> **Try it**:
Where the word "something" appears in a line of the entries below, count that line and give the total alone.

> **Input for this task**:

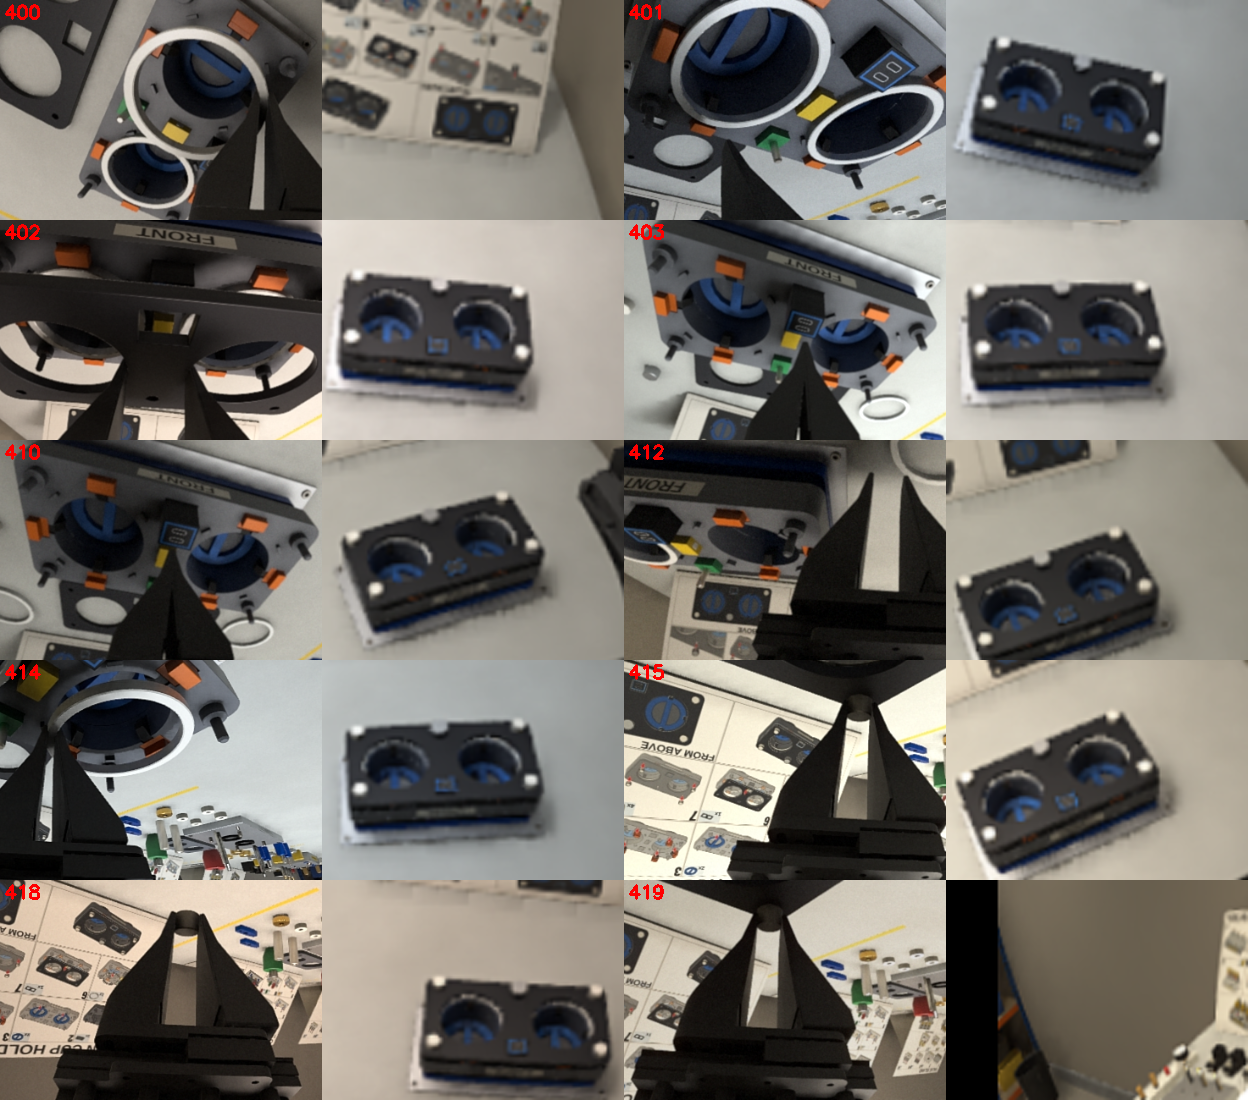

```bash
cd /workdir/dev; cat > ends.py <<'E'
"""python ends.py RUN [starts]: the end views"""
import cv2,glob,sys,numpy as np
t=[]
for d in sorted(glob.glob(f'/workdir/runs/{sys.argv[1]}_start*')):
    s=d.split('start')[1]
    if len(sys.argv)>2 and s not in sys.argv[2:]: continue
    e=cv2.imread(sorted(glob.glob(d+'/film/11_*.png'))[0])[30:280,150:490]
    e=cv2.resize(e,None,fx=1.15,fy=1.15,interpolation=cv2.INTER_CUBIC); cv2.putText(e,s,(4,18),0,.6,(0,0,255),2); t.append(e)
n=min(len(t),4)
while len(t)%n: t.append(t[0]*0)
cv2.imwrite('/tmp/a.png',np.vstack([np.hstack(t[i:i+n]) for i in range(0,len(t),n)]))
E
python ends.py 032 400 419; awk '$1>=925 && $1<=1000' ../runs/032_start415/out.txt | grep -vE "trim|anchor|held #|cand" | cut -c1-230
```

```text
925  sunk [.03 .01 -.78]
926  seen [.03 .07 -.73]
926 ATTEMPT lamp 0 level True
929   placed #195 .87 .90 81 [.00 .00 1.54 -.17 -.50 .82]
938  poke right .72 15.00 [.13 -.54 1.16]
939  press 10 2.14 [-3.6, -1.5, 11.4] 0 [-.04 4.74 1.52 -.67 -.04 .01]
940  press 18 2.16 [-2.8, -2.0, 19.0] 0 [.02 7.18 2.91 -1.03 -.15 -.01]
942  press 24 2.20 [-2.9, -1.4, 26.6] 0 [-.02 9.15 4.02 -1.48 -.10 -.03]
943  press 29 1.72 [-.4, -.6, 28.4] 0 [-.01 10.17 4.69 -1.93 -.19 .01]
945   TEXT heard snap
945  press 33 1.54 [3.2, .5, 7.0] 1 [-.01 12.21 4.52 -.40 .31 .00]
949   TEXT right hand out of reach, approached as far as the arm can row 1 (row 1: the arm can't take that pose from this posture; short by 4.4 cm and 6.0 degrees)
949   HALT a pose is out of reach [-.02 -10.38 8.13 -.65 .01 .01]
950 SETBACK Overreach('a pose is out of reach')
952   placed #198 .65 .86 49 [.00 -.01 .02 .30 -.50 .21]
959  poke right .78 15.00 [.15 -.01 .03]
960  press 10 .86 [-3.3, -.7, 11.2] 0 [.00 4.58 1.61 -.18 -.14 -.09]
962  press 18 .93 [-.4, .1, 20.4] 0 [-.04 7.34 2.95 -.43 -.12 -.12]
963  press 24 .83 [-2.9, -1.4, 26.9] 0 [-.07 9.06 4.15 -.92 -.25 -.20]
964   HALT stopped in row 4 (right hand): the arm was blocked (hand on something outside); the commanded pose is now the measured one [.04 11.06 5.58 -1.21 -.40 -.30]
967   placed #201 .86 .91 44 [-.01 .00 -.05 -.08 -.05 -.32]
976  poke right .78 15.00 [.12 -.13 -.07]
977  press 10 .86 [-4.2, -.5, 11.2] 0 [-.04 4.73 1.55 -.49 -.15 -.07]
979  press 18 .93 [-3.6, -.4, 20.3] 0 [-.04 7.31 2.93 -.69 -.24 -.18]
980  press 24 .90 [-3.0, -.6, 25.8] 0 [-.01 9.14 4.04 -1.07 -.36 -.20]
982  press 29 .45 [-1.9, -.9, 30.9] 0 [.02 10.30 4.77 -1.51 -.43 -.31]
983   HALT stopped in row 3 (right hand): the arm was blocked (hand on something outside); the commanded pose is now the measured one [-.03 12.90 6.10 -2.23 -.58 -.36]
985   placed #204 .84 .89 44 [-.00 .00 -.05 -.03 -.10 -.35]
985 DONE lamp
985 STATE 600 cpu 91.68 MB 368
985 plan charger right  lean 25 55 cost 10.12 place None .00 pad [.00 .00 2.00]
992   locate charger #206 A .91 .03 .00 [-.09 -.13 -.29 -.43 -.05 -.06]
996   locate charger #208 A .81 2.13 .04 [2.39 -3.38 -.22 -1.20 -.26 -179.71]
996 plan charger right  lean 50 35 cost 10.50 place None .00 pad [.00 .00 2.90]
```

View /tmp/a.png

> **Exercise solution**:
2